Oliver Henrich    University of Edinburgh (EPCC)

I graduated from Friedrich-Alexander University Erlangen-Nuernberg, Germany with a Diploma in Physics in 2001 and continued my doctoral studies at the Max-Planck-Institute for Biophysical Chemistry, Goettingen and at the University of Konstanz, where I was awarded a PhD in Theoretical Physics in 2007. This was followed by an appointment as Postdoctoral Research Associate in the Soft Matter Group at the University of Edinburgh and by another appointment at the Centre for Computational Science, University College London.   Currently, I work at the School of Physics and Astronomy and the Edinburgh Parallel Computing Centre at the University of Edinburgh.
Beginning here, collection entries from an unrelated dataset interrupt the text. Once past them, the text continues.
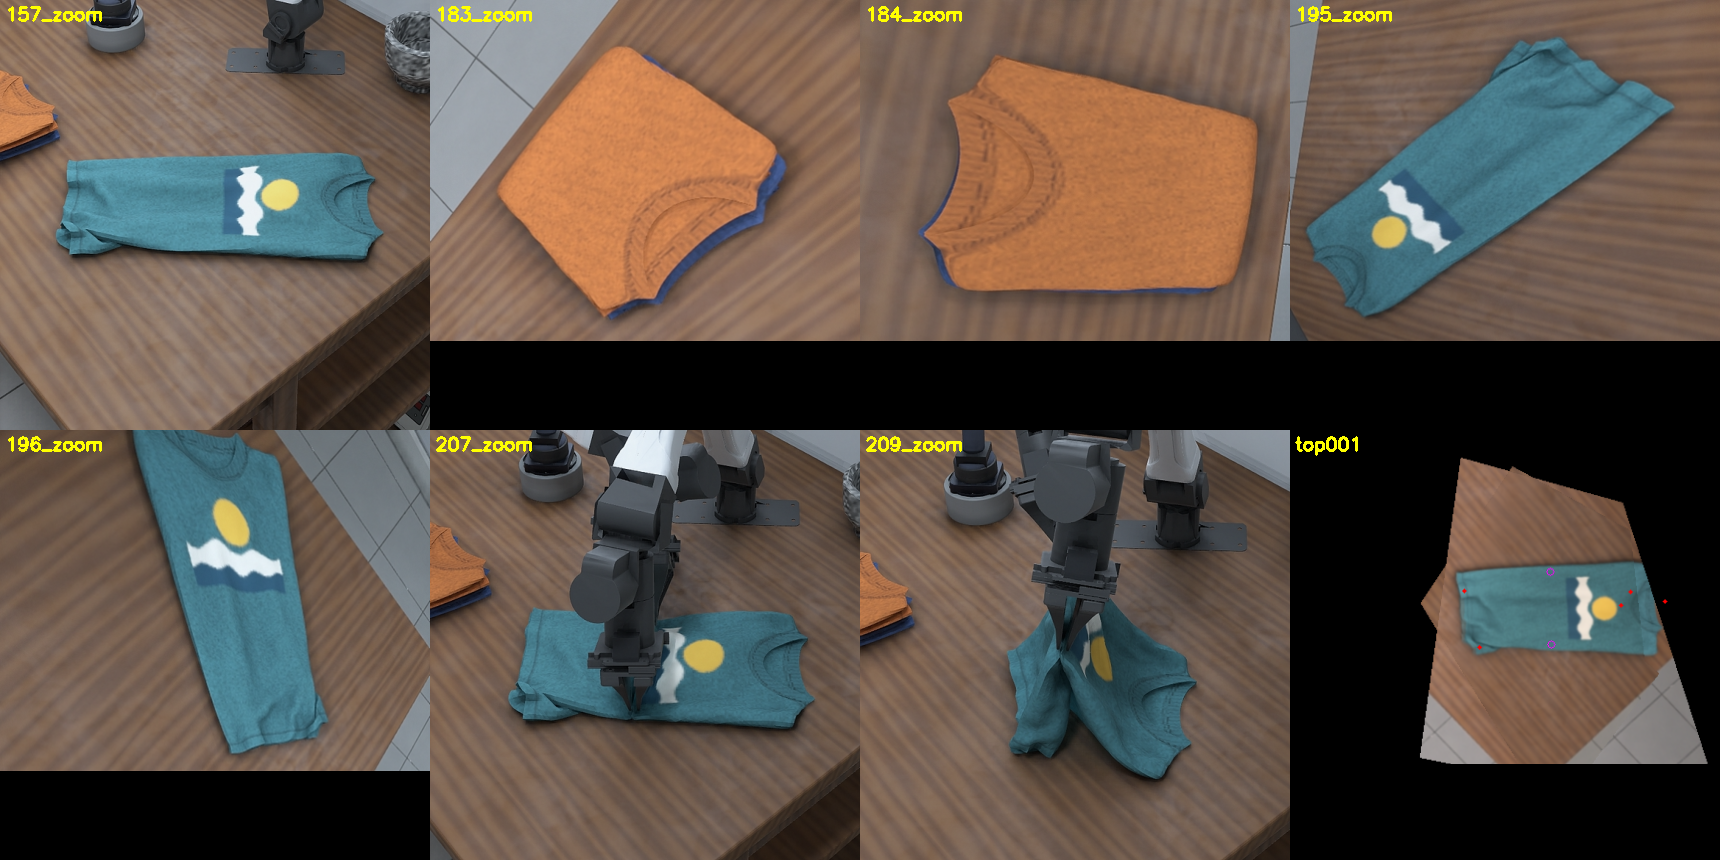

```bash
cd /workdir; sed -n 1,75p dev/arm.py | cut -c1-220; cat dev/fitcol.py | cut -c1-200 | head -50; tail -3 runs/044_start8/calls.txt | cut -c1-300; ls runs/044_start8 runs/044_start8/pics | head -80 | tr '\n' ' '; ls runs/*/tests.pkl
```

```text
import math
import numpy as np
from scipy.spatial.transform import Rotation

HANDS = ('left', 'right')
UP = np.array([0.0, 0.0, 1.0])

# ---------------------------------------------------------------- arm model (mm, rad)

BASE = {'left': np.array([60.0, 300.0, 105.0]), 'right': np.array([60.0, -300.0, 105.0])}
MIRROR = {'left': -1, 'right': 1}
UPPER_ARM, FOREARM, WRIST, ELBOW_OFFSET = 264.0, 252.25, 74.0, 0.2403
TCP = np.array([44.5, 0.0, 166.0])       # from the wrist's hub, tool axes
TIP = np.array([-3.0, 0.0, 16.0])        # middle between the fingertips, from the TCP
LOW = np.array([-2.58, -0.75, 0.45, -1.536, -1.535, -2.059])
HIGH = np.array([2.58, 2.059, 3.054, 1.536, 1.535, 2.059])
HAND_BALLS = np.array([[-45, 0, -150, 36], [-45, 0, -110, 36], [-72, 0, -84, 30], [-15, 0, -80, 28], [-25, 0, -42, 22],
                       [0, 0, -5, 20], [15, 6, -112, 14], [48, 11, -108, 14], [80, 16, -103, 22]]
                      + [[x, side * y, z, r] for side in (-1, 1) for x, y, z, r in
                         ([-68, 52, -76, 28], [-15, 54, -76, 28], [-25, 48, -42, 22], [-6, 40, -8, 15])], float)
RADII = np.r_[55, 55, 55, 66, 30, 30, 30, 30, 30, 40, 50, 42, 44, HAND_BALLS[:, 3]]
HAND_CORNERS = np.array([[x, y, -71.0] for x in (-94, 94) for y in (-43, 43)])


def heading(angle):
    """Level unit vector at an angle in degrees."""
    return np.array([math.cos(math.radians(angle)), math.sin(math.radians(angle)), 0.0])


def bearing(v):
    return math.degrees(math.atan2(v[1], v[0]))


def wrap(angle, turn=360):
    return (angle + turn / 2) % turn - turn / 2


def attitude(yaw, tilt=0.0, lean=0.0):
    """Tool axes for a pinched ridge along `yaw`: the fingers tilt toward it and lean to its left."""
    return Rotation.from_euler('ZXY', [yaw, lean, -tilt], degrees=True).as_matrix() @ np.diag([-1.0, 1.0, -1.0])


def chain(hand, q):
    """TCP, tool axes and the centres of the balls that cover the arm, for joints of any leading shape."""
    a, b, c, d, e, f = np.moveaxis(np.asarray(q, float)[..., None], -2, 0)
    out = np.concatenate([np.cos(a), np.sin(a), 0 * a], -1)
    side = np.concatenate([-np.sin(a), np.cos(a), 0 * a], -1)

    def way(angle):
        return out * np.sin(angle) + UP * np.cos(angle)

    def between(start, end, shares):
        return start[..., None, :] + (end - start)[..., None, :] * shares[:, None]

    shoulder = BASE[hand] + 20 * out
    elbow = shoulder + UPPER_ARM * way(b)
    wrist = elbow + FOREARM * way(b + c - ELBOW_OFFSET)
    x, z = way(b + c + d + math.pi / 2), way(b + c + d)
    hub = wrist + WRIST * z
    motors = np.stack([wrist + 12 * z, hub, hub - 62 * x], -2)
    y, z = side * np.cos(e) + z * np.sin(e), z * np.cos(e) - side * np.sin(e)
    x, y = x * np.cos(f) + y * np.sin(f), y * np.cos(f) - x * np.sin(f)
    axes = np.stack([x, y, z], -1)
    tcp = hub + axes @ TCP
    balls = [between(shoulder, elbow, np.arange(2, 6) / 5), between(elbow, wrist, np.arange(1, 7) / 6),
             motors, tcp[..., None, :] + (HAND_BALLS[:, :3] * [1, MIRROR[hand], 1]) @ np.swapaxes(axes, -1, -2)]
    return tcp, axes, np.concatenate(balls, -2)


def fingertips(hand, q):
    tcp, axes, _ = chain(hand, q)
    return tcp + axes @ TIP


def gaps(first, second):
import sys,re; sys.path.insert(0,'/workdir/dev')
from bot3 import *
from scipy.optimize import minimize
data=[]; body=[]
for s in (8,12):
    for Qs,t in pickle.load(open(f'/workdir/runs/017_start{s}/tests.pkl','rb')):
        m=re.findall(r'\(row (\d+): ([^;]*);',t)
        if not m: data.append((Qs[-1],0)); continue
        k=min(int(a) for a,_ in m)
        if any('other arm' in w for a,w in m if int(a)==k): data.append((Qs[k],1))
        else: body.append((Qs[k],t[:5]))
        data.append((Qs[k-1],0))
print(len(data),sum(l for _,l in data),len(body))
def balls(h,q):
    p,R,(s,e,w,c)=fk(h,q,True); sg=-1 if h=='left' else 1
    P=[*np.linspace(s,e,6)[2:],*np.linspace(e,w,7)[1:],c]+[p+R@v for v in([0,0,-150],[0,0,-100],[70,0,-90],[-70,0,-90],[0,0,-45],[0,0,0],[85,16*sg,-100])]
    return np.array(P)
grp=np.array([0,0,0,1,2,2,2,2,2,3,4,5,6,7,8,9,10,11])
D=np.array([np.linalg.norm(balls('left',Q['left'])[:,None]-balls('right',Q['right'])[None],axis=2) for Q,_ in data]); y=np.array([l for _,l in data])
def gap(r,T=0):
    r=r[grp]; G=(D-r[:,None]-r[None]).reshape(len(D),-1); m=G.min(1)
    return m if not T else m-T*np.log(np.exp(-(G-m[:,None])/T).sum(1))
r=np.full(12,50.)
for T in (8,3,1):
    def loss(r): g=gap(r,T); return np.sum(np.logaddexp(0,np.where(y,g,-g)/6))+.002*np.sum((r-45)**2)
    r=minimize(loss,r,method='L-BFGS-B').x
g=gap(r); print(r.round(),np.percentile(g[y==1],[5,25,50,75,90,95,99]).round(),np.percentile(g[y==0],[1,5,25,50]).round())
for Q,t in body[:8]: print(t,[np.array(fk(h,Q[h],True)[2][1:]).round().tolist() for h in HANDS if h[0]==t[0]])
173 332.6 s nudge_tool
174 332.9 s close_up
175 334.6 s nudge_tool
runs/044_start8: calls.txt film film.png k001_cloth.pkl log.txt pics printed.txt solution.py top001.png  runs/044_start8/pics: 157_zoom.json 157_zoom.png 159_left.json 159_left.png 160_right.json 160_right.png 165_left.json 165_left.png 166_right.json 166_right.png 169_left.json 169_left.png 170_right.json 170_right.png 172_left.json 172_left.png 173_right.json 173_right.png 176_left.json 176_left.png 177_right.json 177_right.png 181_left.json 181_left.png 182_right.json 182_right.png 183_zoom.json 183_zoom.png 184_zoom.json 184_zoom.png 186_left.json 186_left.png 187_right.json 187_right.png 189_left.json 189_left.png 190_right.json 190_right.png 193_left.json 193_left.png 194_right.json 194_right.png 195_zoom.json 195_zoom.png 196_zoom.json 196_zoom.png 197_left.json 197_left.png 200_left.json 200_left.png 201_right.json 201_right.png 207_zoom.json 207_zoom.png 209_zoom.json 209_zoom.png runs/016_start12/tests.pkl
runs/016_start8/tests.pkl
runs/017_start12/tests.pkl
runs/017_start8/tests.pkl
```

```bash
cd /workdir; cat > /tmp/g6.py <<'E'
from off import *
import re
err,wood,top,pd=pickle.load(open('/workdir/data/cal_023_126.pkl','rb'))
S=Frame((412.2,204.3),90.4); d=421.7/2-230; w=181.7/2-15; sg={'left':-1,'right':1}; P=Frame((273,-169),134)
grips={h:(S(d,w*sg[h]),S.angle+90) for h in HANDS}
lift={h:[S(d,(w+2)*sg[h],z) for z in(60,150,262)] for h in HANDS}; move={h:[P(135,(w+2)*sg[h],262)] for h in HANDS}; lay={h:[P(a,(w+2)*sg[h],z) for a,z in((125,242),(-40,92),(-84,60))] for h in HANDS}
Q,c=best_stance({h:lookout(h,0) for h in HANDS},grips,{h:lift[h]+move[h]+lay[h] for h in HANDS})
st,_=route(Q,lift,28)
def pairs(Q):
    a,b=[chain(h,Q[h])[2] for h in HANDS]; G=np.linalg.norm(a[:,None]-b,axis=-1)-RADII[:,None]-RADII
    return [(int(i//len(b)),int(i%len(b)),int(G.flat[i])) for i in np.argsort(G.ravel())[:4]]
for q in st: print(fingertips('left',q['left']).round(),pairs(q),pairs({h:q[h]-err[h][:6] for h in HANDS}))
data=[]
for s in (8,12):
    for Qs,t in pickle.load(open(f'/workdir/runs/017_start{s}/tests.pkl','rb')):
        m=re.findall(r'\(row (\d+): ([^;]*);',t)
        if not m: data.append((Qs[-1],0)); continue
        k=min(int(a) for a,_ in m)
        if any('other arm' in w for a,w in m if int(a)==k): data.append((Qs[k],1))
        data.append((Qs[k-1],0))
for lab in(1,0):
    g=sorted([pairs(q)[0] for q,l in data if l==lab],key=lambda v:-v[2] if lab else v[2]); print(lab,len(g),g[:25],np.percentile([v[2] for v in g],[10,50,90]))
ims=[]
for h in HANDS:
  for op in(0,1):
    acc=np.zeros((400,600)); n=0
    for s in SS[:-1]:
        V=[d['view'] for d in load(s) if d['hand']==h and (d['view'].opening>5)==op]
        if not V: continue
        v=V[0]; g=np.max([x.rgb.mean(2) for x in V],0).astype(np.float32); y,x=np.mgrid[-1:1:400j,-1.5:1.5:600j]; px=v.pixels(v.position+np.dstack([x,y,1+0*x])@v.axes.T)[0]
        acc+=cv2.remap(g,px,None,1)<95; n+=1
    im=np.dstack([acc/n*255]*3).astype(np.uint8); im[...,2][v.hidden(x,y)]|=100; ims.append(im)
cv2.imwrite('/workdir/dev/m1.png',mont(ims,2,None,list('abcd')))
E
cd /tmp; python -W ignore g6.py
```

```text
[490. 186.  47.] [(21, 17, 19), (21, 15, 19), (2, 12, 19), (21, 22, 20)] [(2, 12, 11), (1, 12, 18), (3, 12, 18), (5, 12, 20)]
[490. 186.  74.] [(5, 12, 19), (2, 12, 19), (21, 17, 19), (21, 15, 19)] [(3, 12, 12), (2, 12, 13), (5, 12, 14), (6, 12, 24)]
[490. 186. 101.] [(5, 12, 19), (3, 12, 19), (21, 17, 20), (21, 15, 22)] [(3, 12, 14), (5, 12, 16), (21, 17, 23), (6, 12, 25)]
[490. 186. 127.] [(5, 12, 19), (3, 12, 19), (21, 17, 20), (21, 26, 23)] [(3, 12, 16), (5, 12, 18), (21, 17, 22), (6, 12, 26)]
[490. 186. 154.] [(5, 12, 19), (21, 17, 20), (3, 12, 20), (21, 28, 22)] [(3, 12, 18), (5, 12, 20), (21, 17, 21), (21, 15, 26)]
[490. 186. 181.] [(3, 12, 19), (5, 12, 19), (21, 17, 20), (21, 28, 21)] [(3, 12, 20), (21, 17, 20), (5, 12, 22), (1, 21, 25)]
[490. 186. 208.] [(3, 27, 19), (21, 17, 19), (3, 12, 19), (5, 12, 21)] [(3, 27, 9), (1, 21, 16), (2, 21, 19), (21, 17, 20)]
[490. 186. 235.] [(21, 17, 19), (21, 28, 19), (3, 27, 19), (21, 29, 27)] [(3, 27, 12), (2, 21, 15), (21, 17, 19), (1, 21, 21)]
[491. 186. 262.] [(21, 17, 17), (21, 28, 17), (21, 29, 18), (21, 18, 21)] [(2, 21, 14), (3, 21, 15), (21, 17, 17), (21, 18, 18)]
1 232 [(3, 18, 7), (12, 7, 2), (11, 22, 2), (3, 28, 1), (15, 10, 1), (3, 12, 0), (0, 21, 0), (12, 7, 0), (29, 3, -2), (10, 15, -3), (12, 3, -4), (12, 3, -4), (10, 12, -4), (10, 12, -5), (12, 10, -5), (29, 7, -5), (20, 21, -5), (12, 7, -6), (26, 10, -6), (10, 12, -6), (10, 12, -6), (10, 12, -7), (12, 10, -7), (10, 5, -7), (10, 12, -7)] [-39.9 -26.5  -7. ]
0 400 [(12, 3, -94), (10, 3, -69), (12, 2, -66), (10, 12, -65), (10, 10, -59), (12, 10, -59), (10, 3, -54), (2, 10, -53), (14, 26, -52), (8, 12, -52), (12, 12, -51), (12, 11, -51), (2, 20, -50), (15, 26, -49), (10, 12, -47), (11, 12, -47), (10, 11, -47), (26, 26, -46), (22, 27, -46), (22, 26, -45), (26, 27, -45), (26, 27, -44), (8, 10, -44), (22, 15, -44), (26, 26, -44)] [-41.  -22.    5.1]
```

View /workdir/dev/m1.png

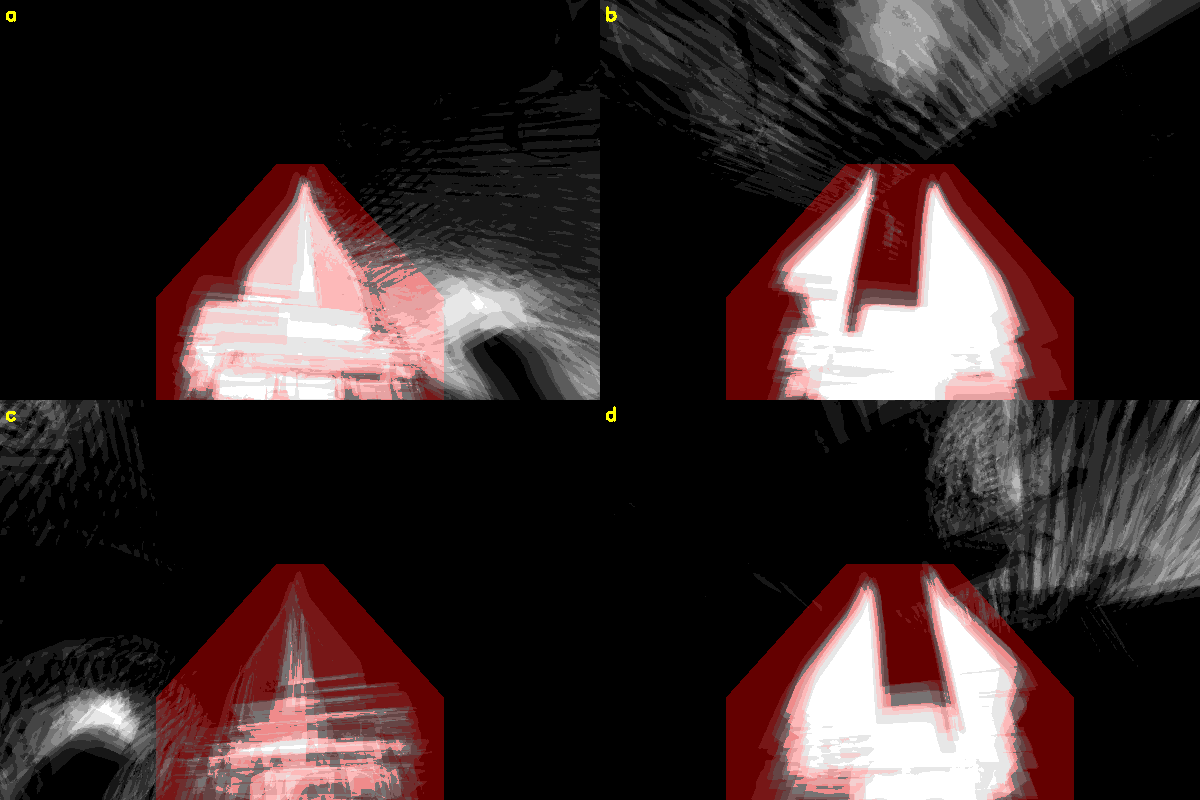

Since August 2016 I am EPSRC Research Software Engineering Fellow and member of the UKRSE Leader Network. My job role is a combination of research software engineering and scientific research within the context of EPCC’s core research areas, such as computational simulation of soft condensed matter and complex fluids through HPC.

Could you tell us a little about yourself and how you became a Research Software Engineer?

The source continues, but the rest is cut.